Some other things to consider:

-Of that 11 billion, how much is government funding and grants? IIRC, Uncle Sam pays for the development of a whole lot of what ends up being private products in healthcare.

-Of their 60-odd billion in costs, how much was advertising? Look, I know you gotta sell to make money, but advertising to patients is annoying, expensive, and (in terms of medical ethics) icky. It's not like they can't save some money there to do R&D.

The point is: Pfizer could easily cut their prices on life-saving medicine and still have tidy profits.

[–] [email protected] 1 points 1 year ago

All your questions are good questions that can easily be answered. None of those are valid to justify novel drugs pricing at production costs.

[–] [email protected] 5 points 1 year ago (2 children)

Quoting one figure is pretty useless to make a point as it exists only as "A big number" with nothing to compare it to.

Since you know their financials enough to quote one figure here:

What is their annual revenue?

What is their annual profit?

[–] [email protected] 2 points 1 year ago

Like quoting the production cost without any evidence or considering any R&D costs? I did not start the bullshit.

[–] [email protected] 2 points 1 year ago

They're a publicly traded company. All that info is published in their annual financial report

[–] [email protected] 2 points 1 year ago (1 children)
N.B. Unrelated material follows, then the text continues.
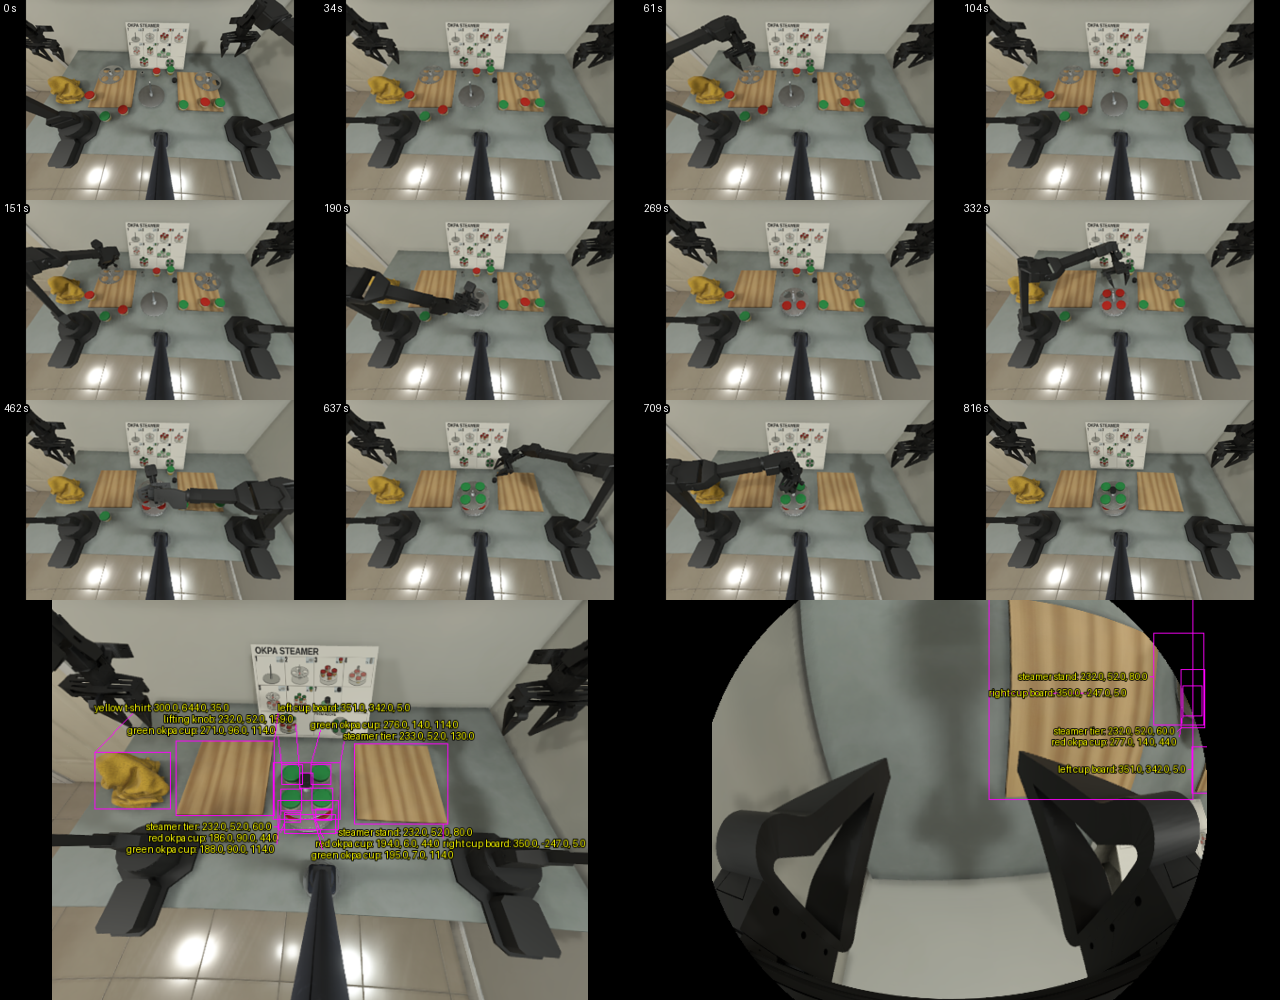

https://jacobin.com/2023/09/big-pharma-research-and-development-new-drugs-buybacks-biden-medicare-negotiation

Last year, the three largest US-listed pharmaceutical companies by revenues, Pfizer, Johnson & Johnson, and Merck, spent a combined $39.6 billion on R&D. That is, admittedly, a lot of money. But less than Medicare is currently paying on just ten drugs

While Big Pharma holds vast portfolios of existing patents for prescription drugs, the innovation pipeline for new drugs actually has very little to do with Big Pharma. In reality, public sources — especially the NIH — fund the basic research that makes scientific breakthroughs. Then small, boutique biotech and pharmaceutical firms take that publicly generated knowledge and do the final stages of research, like running clinical trials, that get the drugs to market. The share of small companies in the supply of new drugs is huge, and it’s still growing. Fully two-thirds of new drugs now come from these small companies, up from one-third twenty years ago. It is not the research labs of Pfizer that are developing new drugs.

[–] [email protected] 2 points 1 year ago (1 children)

The clinical trials are the most costly and most risky part of development.

[–] [email protected] -2 points 1 year ago (1 children)

From the passage I already quoted:

In reality, public sources — especially the NIH — fund the basic research that makes scientific breakthroughs. Then small, boutique biotech and pharmaceutical firms take that publicly generated knowledge and do the final stages of research, like running clinical trials, that get the drugs to market.

[–] [email protected] 4 points 1 year ago* (last edited 1 year ago) (1 children)

That is not true. Small biotech usually cannot effort late stage development. They either just get buyed by big pharma. Or they licence the lead compound to big pharma and get royalties. Very few exemptions to this.

Edit: the link you provide cites this FT article as a source for this claim. However the article is about M&A and supports my point.

[–] [email protected] 0 points 1 year ago (1 children)

I'll assume you know more about this than I do despite the lack of any citation.

I refuse to believe there's an ethically acceptable business justification for this ridiculous markup.

The entire healthcare industry in the US is built on a foundation of corporate greed. This is just one obvious example.

[–] [email protected] 1 points 1 year ago

At least they loose exclusivity after 15 -20 years and generics are usually much cheaper.